Миссис Морком попросила его написать больше о своем сыне, и Алан обещал ей попробовать снова во время каникул.
20 июня 1930 года
…полагаю, что я догадываюсь о том, что вы хотите, чтобы я написал в воспоминаниях. У меня будет достаточно времени в Ирландии, чтобы обдумать все это. Я не мог сделать этого раньше, поскольку учебный семестр уже закончился, и лагерь — не самое подходящее место для таких размышлений. Многое из того, что я исключил из текста, относится к типичным проявлениям характера Кристофера, но когда я снова перечитал эти куски, я вдруг понял, что для всех остальных, кто недостаточно знал наши с Крисом отношения, они не будут так важны. Я попытался преодолеть свои чувства, чтобы выразить самую суть того, что Крис для меня значил. Разумеется, вы-то знаете…
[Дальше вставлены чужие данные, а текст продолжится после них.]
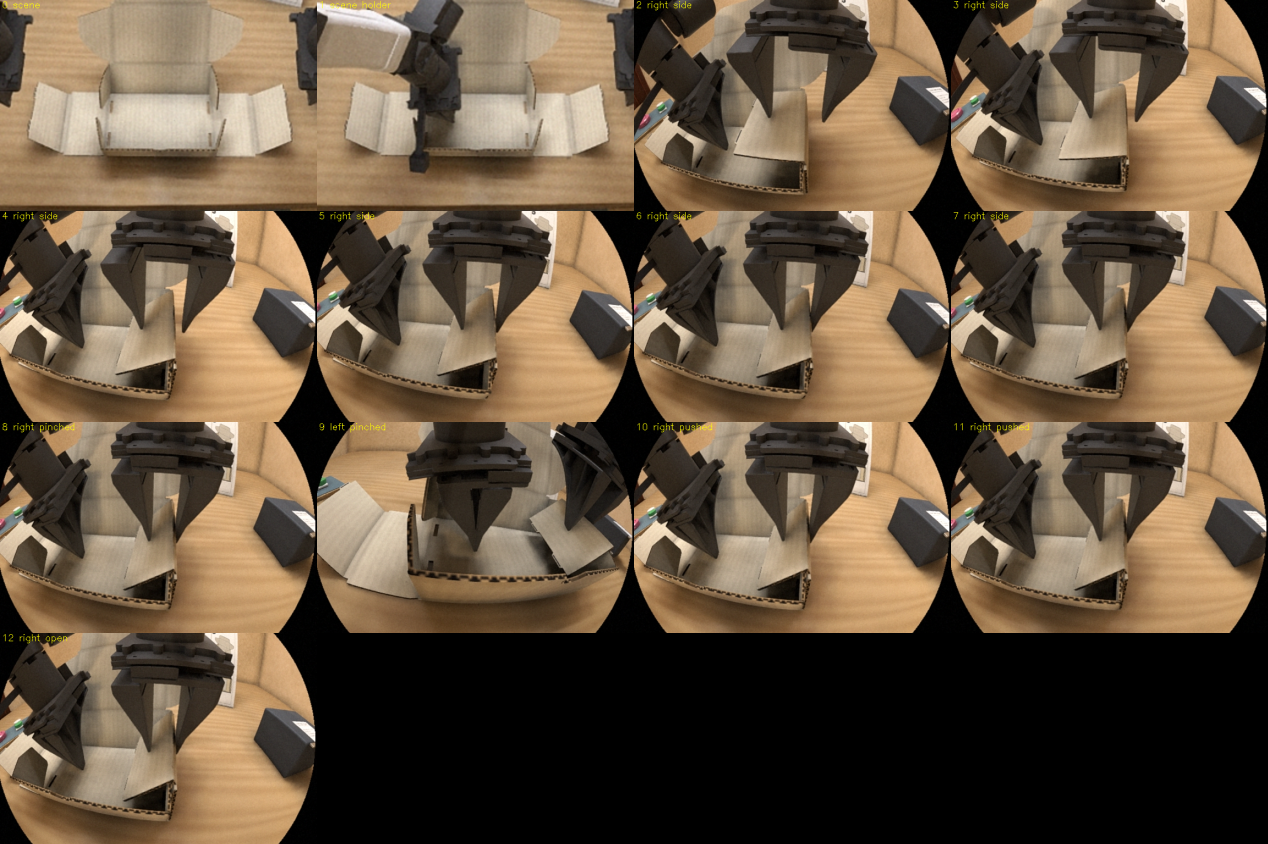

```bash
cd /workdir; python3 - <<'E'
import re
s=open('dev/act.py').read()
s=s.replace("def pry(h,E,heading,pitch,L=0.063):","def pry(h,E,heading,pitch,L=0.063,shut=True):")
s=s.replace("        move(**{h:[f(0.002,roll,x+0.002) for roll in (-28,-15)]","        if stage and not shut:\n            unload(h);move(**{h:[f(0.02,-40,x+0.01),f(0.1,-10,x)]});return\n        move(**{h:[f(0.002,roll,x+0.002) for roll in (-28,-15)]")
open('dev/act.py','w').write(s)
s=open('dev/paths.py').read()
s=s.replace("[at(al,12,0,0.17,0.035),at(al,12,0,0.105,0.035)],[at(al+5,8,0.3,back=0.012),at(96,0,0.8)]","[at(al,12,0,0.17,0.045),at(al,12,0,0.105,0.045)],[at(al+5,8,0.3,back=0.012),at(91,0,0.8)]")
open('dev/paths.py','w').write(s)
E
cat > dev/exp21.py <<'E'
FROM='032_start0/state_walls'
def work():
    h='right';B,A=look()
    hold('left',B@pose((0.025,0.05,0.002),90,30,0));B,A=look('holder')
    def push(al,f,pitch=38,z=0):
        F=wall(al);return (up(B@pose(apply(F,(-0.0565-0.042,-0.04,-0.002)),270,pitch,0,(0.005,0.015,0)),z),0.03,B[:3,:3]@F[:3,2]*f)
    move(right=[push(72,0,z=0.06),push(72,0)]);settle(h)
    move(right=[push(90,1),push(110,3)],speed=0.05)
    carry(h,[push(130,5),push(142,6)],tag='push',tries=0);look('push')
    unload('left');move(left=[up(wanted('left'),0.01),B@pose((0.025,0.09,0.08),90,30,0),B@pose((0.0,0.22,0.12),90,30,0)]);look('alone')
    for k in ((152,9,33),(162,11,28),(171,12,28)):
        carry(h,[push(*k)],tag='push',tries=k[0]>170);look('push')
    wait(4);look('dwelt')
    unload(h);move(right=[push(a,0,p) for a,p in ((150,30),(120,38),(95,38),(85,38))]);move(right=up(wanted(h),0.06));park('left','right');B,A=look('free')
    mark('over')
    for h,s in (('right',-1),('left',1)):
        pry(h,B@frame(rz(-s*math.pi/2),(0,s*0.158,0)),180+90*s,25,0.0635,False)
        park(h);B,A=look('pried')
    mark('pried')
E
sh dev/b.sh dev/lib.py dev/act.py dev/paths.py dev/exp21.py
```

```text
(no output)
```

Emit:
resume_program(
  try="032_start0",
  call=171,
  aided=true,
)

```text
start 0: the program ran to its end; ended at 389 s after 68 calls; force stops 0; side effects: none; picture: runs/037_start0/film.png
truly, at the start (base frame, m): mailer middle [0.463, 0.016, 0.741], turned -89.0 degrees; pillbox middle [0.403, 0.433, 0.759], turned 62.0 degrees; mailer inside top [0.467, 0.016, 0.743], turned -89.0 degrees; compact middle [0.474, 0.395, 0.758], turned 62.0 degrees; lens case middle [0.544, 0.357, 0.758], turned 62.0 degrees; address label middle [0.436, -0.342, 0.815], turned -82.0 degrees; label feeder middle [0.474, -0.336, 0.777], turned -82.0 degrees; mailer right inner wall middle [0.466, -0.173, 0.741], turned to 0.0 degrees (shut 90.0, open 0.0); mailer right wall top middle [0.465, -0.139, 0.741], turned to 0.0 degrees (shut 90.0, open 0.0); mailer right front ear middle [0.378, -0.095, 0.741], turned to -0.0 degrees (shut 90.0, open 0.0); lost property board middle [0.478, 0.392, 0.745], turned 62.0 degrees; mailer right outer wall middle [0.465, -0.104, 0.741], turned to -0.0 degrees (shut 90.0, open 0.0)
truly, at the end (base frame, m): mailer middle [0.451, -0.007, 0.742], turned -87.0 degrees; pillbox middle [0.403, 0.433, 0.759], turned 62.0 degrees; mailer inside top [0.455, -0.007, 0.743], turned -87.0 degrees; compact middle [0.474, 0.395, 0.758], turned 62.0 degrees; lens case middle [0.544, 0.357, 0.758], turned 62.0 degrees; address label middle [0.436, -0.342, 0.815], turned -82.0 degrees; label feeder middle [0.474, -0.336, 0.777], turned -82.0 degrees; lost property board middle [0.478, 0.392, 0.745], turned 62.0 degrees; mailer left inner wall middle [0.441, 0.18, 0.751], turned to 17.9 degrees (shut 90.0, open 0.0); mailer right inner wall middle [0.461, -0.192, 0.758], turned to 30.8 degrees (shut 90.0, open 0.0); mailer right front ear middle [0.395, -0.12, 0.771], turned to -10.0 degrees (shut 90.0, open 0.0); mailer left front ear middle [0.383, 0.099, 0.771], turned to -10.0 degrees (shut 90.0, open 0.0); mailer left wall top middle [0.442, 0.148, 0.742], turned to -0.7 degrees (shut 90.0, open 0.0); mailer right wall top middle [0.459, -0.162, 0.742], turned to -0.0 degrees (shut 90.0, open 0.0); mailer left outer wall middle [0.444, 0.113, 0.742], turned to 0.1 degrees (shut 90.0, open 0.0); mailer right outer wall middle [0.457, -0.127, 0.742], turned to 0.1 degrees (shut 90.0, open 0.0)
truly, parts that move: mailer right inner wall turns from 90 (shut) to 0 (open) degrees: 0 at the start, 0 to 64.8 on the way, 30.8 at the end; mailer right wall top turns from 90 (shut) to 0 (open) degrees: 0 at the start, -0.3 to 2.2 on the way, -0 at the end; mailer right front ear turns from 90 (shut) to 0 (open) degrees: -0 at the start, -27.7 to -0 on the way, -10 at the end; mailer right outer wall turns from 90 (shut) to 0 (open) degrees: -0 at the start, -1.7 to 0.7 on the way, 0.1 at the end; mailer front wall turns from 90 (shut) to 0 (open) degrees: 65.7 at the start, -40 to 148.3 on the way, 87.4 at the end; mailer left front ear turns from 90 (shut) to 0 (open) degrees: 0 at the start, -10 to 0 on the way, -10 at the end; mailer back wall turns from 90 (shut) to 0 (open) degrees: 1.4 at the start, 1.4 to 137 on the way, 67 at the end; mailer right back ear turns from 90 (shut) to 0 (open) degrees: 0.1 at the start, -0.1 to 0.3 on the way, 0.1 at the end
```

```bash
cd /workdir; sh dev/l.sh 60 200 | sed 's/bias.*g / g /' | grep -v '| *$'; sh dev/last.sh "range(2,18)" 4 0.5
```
Алан приехал в «Клок Хаус» 4 августа, в понедельник. Миссис Морком отметила в дневнике его приезд: «… Только что приехали вместе с ним. В его распоряжении я оставила свою комнату, но он предпочитает спать в спальном мешке, точно как Кристофер прошлой осенью…». На следующий день к ним присоединилась миссис Тьюринг. Полковник Морком позволил Алану проводить в лаборатории эксперимент, который мальчики задумали еще при жизни Кристофера. Вместе они посетили театральное представление, а на другой день могилу Кристофера. Воскресным вечером миссис Морком отметила в своем дневнике:
…Вместе с миссис Тьюринг и Аланом мы отправились в город на «ланчестере». Вскоре они отбыли в семь часов вечера для предстоящего путешествия в Ирландию. До семи часов мы долго разговаривали… Этим утром Алан зашел ко мне и сказал, как ему нравится здесь. Как он мне объяснил, он чувствует, что здесь получает благословение Кристофера.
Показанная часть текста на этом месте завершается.